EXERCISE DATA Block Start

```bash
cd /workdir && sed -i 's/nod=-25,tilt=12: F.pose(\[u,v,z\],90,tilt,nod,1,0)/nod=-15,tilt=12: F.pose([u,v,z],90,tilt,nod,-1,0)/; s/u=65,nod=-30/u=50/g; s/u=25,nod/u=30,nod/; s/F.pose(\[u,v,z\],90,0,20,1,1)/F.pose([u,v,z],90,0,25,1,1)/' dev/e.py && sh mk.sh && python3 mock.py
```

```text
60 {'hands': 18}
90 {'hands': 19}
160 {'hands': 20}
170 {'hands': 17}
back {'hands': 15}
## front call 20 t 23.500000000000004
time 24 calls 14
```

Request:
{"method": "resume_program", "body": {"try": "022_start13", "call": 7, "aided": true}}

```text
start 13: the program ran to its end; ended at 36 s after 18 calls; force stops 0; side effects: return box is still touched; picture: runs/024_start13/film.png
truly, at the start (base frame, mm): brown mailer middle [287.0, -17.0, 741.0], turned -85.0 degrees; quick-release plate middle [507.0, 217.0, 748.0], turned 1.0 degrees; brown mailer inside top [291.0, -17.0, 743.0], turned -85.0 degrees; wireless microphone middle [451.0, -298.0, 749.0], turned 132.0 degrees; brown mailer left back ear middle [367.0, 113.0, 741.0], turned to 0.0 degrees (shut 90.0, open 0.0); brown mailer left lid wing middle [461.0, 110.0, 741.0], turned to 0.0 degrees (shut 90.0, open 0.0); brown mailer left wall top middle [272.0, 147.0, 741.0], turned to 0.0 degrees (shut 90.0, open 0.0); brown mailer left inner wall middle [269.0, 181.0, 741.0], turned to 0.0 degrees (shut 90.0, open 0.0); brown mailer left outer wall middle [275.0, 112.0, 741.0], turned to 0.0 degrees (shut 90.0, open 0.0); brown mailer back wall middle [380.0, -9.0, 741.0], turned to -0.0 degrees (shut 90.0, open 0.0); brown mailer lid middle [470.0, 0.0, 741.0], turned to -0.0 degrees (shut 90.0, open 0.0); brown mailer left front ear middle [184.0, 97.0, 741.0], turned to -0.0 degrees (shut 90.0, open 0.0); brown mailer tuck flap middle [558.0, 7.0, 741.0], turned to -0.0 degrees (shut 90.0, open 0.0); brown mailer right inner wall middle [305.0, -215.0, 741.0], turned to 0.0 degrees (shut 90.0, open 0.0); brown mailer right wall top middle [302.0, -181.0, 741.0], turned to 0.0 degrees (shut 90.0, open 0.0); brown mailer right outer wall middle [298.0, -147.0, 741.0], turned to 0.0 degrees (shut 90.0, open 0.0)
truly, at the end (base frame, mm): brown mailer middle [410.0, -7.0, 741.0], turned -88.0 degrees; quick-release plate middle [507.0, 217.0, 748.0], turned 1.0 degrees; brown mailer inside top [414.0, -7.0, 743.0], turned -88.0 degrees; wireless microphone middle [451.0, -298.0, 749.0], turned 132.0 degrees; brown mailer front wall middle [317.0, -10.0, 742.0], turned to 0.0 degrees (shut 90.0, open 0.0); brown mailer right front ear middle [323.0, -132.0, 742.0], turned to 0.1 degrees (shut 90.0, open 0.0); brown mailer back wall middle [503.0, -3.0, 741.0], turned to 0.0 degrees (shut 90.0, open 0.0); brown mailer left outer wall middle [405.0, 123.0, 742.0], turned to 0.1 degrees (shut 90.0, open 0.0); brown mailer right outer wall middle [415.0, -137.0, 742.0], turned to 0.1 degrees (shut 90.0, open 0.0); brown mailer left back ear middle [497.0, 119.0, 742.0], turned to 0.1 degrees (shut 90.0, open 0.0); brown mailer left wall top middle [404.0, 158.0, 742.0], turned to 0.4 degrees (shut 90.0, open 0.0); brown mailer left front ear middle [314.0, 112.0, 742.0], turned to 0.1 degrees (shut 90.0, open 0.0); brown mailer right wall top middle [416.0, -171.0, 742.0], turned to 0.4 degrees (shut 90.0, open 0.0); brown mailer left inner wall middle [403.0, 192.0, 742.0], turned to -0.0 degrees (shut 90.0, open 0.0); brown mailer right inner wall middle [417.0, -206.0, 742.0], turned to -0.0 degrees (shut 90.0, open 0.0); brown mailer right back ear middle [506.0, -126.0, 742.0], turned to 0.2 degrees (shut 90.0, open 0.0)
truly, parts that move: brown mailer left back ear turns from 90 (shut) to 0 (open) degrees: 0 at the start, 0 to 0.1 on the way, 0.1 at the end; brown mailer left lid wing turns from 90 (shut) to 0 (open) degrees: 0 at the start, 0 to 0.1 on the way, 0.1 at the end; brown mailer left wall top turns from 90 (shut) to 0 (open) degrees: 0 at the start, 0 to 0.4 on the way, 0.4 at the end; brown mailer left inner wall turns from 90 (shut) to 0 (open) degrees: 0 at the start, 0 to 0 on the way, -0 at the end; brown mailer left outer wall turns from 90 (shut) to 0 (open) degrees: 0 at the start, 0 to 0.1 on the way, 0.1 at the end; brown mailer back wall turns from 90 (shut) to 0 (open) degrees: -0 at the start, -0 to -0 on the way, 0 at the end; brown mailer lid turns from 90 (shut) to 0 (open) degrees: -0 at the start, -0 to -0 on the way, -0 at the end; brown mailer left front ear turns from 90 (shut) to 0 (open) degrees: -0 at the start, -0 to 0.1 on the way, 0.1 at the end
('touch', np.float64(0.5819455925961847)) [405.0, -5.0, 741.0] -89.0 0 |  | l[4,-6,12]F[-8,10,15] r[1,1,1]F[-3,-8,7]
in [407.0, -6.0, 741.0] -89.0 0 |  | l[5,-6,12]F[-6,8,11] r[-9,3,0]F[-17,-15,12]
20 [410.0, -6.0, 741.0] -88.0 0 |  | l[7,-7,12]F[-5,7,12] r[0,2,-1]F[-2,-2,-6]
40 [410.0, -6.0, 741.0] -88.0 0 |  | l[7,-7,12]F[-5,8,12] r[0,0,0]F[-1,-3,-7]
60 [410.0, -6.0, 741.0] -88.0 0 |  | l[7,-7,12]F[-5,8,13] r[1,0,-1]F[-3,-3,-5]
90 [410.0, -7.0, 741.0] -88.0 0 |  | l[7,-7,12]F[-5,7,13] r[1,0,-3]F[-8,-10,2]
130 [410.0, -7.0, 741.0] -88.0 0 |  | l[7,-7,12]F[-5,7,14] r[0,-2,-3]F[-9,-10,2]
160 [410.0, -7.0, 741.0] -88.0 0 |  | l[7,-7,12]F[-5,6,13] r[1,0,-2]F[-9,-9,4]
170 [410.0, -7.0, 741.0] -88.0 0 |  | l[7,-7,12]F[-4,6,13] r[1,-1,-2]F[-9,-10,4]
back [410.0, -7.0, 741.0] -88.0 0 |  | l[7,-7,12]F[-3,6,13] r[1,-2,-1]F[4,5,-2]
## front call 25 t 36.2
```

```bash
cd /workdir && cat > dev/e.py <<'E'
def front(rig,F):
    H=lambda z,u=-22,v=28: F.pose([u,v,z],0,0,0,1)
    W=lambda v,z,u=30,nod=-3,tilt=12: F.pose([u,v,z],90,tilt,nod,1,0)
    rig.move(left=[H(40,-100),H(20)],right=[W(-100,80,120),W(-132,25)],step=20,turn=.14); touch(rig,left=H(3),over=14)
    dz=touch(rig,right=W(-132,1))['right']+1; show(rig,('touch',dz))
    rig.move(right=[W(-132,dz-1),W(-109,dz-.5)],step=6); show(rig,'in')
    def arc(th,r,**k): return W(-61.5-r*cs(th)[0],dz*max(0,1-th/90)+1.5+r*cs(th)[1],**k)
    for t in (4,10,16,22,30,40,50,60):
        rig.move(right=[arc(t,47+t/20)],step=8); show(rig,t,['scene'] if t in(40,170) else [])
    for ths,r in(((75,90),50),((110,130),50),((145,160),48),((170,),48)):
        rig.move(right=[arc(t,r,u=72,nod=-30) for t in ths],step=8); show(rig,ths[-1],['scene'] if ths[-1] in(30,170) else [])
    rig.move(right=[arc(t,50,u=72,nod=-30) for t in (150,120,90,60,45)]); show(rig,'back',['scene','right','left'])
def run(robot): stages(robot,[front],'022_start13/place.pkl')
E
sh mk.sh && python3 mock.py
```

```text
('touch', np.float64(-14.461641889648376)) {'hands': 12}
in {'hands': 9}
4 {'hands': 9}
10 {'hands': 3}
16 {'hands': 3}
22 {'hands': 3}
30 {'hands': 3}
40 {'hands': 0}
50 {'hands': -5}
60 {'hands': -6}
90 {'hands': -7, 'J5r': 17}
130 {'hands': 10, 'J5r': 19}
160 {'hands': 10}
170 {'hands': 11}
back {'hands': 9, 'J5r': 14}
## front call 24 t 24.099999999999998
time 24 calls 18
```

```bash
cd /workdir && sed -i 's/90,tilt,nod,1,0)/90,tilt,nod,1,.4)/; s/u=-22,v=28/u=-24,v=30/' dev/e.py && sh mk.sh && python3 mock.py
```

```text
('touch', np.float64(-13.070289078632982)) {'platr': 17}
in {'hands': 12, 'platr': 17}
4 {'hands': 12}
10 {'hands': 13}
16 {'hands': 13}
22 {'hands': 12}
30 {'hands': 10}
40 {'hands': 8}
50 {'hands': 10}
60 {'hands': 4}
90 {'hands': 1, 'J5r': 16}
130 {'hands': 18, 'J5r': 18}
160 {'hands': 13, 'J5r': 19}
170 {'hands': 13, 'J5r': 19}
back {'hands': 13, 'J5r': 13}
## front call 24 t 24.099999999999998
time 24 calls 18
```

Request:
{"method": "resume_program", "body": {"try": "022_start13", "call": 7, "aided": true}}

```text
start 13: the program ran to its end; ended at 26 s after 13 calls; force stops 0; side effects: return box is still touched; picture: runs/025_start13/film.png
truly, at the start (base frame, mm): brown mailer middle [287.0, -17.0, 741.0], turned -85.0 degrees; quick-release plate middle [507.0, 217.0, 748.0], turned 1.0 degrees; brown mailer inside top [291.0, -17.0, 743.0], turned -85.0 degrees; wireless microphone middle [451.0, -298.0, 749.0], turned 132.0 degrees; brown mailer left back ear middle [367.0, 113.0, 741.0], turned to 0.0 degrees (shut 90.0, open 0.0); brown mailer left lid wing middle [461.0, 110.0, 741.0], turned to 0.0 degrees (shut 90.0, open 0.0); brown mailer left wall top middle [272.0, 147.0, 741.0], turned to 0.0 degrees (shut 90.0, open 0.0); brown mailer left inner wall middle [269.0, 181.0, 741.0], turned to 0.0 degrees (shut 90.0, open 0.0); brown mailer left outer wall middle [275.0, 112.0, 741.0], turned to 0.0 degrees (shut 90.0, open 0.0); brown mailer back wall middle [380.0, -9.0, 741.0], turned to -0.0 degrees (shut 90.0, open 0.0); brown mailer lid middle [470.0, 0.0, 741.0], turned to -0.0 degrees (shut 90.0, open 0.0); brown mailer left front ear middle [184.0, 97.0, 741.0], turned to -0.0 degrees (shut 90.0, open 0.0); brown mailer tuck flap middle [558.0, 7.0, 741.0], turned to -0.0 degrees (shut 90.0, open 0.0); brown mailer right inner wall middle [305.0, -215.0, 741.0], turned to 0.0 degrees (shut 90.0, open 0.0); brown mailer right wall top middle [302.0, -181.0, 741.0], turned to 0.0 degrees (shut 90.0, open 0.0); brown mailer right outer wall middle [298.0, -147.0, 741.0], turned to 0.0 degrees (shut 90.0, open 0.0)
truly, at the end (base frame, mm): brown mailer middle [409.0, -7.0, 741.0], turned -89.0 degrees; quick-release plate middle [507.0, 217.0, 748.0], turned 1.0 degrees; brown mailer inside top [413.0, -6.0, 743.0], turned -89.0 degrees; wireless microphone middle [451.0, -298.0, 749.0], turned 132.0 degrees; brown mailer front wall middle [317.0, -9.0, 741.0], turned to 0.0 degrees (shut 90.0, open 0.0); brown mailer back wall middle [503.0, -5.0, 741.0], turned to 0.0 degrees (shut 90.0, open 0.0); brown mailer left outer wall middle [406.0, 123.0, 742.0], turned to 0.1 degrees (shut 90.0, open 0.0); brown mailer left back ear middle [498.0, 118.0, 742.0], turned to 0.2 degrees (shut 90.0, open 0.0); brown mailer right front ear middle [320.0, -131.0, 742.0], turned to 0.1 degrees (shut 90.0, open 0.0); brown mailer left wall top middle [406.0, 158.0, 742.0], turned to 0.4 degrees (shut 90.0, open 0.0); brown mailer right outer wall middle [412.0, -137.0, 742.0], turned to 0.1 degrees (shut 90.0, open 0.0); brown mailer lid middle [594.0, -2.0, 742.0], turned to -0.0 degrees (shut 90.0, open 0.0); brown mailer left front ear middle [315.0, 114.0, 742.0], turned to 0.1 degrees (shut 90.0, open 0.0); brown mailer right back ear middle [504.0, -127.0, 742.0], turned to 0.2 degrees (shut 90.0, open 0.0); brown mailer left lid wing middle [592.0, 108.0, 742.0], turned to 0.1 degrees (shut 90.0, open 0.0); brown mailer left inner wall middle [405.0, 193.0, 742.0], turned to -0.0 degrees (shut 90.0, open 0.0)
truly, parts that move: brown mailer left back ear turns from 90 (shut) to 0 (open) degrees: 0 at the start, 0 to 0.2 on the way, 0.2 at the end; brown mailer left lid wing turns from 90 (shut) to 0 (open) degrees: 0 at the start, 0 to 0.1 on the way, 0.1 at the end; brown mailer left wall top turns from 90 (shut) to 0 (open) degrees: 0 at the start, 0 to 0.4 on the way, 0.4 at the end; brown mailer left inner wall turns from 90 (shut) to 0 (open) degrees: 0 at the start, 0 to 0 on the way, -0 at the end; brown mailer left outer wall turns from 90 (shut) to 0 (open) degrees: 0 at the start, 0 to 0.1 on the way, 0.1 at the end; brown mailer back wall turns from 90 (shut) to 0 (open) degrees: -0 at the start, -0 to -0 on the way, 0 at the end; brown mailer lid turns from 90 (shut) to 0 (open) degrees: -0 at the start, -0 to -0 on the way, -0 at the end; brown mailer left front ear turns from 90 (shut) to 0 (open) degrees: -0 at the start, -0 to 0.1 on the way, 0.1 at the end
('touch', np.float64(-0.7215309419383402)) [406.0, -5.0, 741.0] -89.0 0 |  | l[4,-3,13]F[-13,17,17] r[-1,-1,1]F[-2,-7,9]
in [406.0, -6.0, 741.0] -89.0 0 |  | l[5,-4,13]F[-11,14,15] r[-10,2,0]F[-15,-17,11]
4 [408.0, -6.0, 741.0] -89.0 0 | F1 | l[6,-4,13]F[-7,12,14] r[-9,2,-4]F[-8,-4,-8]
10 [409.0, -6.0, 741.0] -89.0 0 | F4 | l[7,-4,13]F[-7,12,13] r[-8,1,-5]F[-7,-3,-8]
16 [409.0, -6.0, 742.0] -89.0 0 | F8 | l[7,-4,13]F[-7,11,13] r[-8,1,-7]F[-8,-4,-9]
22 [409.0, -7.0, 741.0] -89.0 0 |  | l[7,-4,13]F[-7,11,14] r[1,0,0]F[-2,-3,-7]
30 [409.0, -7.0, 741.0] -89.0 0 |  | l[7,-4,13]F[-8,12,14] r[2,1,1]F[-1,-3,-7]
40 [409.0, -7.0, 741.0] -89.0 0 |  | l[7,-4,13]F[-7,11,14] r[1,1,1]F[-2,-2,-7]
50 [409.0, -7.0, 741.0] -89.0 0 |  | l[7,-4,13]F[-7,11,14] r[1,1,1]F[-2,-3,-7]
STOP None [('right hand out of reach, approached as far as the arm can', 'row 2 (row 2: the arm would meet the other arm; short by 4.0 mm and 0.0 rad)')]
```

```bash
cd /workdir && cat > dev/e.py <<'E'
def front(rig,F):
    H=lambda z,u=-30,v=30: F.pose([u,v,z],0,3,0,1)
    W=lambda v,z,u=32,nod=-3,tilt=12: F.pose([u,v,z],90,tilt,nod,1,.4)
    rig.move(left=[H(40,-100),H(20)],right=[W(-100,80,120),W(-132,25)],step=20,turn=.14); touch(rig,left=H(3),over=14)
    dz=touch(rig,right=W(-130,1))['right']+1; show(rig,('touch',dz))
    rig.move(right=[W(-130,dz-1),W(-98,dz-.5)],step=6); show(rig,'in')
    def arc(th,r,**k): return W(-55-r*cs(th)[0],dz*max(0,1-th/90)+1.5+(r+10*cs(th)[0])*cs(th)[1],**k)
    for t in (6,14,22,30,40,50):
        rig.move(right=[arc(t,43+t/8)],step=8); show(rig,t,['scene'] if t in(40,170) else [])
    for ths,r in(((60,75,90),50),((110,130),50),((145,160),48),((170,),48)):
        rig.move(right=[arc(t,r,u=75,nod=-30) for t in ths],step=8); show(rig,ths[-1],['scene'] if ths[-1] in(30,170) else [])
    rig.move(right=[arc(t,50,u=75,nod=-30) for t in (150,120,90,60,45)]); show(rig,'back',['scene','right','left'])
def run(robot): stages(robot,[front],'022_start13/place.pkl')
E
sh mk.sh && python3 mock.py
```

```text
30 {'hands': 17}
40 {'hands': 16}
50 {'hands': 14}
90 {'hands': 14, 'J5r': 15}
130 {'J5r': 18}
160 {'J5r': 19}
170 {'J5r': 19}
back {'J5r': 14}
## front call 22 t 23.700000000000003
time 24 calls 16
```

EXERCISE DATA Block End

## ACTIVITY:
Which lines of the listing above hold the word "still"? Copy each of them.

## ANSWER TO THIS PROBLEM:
start 13: the program ran to its end; ended at 36 s after 18 calls; force stops 0; side effects: return box is still touched; picture: runs/024_start13/film.png
start 13: the program ran to its end; ended at 26 s after 13 calls; force stops 0; side effects: return box is still touched; picture: runs/025_start13/film.png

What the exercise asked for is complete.